The era of Information brought along the need for organizations to collect large silos of raw data. From survey forms to after-sales analysis, data of every size and format are consumed by hungry analysts in pursuit to derive meaningful insights that would put their organization ahead in the market.

Amidst all the hullabaloo, this data-driven market also begs for a crucial question: Are organizations processing all the data at their disposal in arriving at a conclusive solution of the trends? The answer, to many data junkies’ dismay, is a shocking “No”. In reality, the percentage of usable data barely scratches the surface of organizations’ reservoirs; between the fresh input data from a customer to a processed pattern, as much as 90% of the data went unstructured and therefore unused as per IDC.

This gap between expectation and reality puts decision-makers, especially in Sales, amidst a large portion of unorganized, unclean and unusable data. Sales is one of the most important parts of the business that drives and thrives on data. Sales analytics, therefore, determines how organizations convert their data into marketable-solutions.

Dark Data Matters

According to Gartner, the term “dark data” is defined as the information assets that organizations collect, process and store, but generally fail to use for analytics, business relationships or monetizing purposes. The risk in growing dark data within organizations is that their Sales prediction with just a portion of processed information may prove to be unsustainable for today’s fast-paced market trends. It is imperative that, to create a definitive long-term vision for their business, decision-makers cannot limit themselves to patterns derived from just 10% from the sea of information available at their disposal.

Data Discovery to the rescue

Data discovery is an agile solution that allows individual decision-makers (with or without expertise in data analytics) to add, process and create trends from raw data on the go. The tools that are currently available in the market, with its varied levels of complexity, inputs data of any format and allows the user to process them the way they want in the range they desire. Data discovery tools has allowed businesses to remove their dependency of experts and complex processes, explore the depths of their dark data warehouses and arrive at choicest patterns that could immediately be converted to monetizable decisions.

Harnessing Sales Analytics

With the rise and rise of Data Discovery, the markets are now flooding with tools that could be deconstructed to build a personalized analytics engine for the organization. Sales Analytics, being one of the largest contributors to decision-making, plays a significant role in shaping an efficient data discovery tool.  Creating any tool that inputs sales analytics is expected to perform two major operations: Predictive and Prescriptive analytics.

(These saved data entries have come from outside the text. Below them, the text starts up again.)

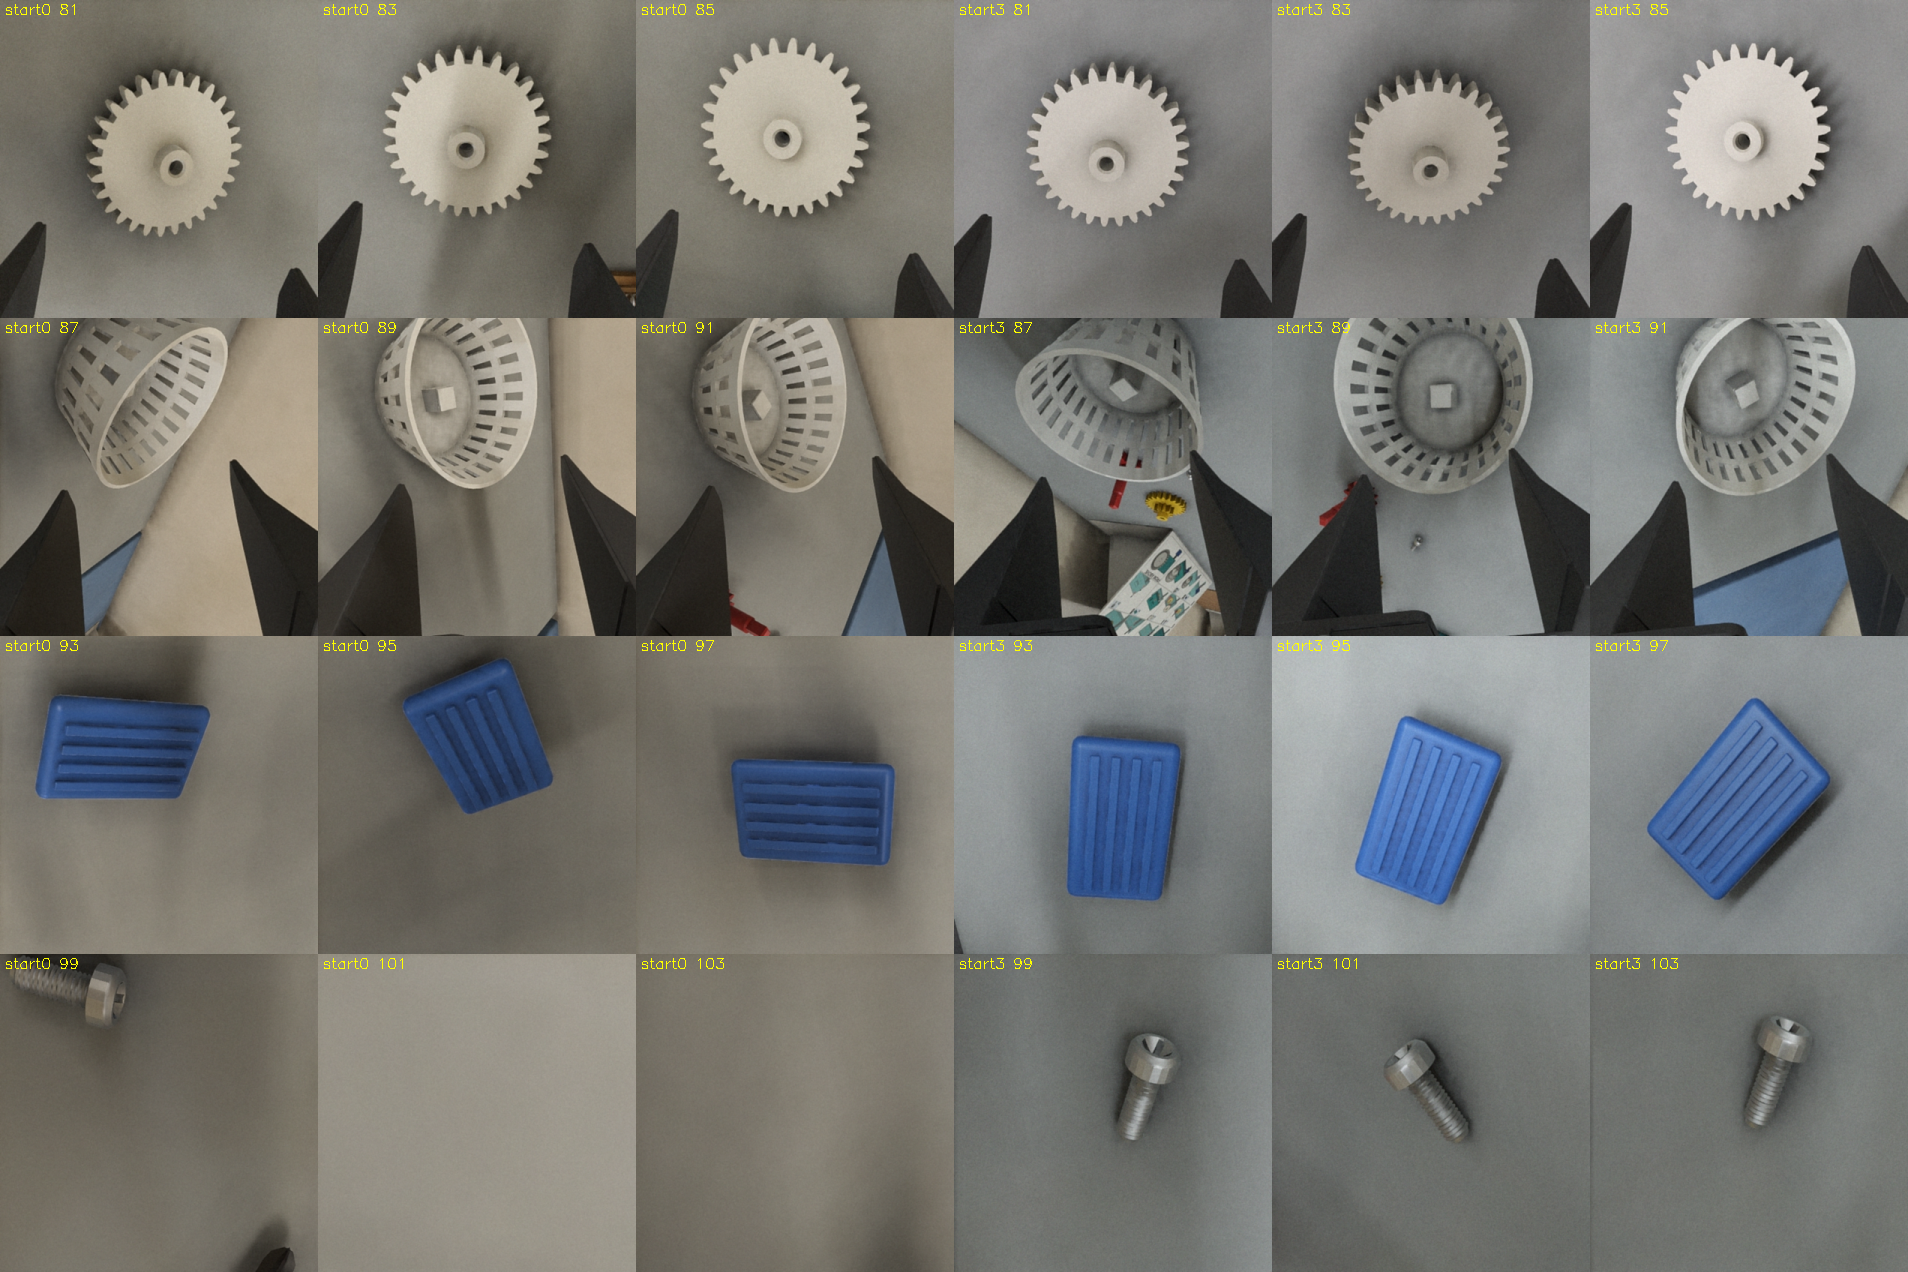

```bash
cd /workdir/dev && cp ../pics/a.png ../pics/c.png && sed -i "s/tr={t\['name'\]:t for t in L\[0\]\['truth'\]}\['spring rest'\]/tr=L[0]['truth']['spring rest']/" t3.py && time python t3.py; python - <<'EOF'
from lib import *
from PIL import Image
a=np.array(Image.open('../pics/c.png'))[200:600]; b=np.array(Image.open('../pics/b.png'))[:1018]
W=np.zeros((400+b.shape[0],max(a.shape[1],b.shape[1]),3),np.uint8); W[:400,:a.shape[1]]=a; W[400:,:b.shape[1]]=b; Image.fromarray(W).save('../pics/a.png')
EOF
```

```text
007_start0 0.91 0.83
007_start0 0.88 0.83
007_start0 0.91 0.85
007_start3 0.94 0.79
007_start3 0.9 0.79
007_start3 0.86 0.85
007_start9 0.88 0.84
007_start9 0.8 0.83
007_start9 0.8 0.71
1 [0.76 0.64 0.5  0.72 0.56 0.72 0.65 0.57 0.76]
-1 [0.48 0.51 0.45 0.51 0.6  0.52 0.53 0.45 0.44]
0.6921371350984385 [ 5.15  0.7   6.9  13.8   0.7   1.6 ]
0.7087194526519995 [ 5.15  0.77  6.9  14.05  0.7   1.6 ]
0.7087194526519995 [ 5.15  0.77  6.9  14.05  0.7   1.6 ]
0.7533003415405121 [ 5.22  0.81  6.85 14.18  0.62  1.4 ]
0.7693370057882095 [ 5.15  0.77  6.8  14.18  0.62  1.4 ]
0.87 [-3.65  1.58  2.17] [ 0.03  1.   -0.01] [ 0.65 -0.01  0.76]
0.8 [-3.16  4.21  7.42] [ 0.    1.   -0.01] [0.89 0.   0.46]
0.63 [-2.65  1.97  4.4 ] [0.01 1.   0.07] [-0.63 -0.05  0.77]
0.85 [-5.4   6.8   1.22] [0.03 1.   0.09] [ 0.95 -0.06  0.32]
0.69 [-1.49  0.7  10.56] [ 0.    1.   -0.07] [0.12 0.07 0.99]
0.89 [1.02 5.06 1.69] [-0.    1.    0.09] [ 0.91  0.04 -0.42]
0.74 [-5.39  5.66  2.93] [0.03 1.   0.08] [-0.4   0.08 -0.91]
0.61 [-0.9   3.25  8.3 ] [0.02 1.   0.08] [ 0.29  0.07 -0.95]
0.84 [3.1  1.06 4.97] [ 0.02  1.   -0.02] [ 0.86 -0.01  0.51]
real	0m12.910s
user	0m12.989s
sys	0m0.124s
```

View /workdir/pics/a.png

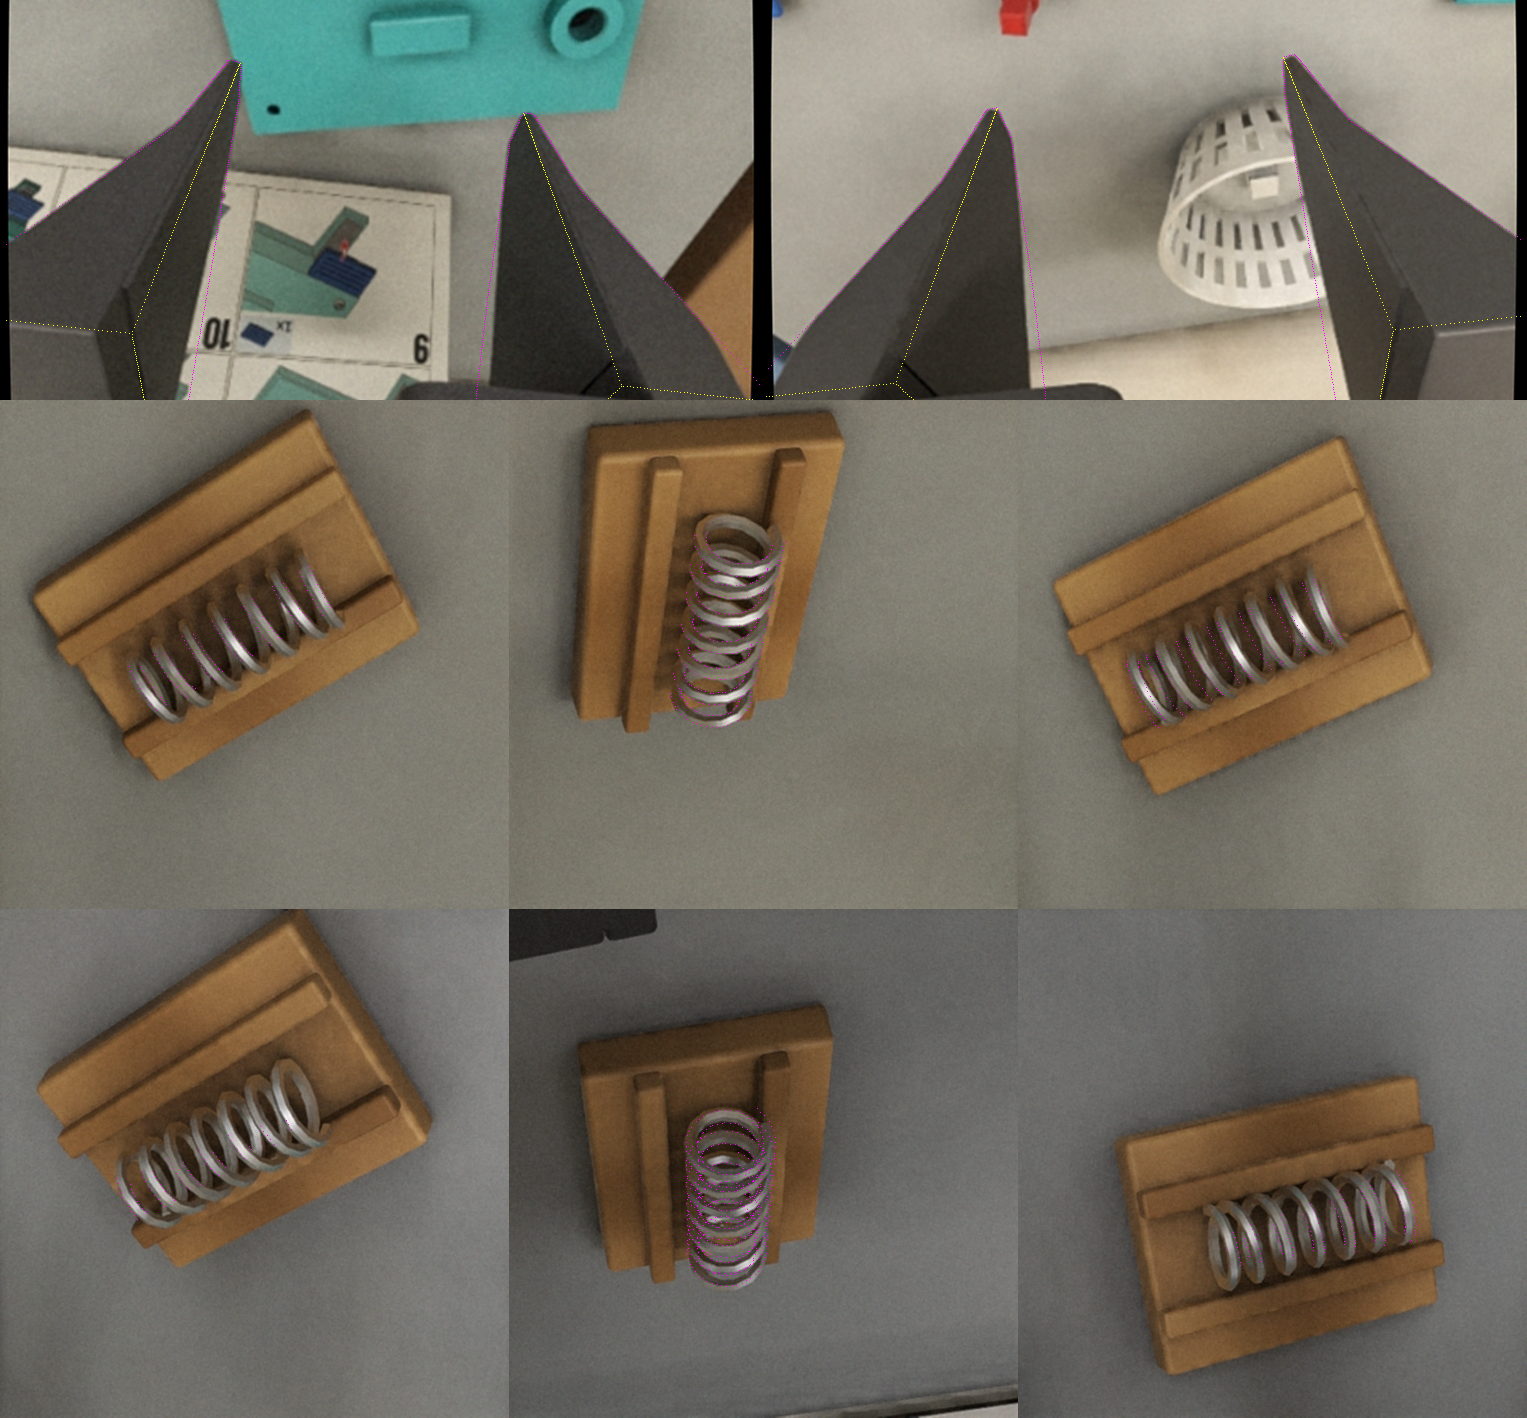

Predictive Sales Analytics define the scope of sales that envision a plan, a road map for organization’s future. Crunching numbers and creating intelligent predictions are the basis of this research and there can be no compromise on the quality or efficiency of the data. Tuning a data discovery tool to perform functions ranging from simple sales projection operation, opportunity discovery to complex forecasting metrics that could set the immediate and long-term goals for the organization is imperative.

Prescriptive Sales Analytics creates the path to harvest the predictive data that has been accumulated to shape businesses. Data discovery tools aimed to address prescriptive analytics must be moulded to absorb, assimilate and analyse the trends of the future with the capabilities of the present to create a sustainable plan to achieve the targets.

The growing popularity of data discovery tools amongst enterprises can be attributed to the fact that these tools empower businesses as well as individual users by allowing them to self-service their data. The trend is likely to grow stronger, as Gartner predicts that by 2017 most Business users and Sales personnel will have access to such tools to prepare and process their data. The prediction also states that by 2017, the market would have been upgraded with smart data discovery capabilities that explores even more complex dimensions of big data.

Traditional Business Intelligence (BI) solutions requires experts and analysts to build intelligent programs to cleave through the piles of bytes to derive a meaningful pattern. The process is expensive, time-consuming and highly structured for the likes of the exponentially growing competition. Data discovery has successfully bridged this gap between organization’s need for usable data and the process rigidity of the traditional BI methods. It is now up to the decision makers to define the right solution in their quest to tame the data beast.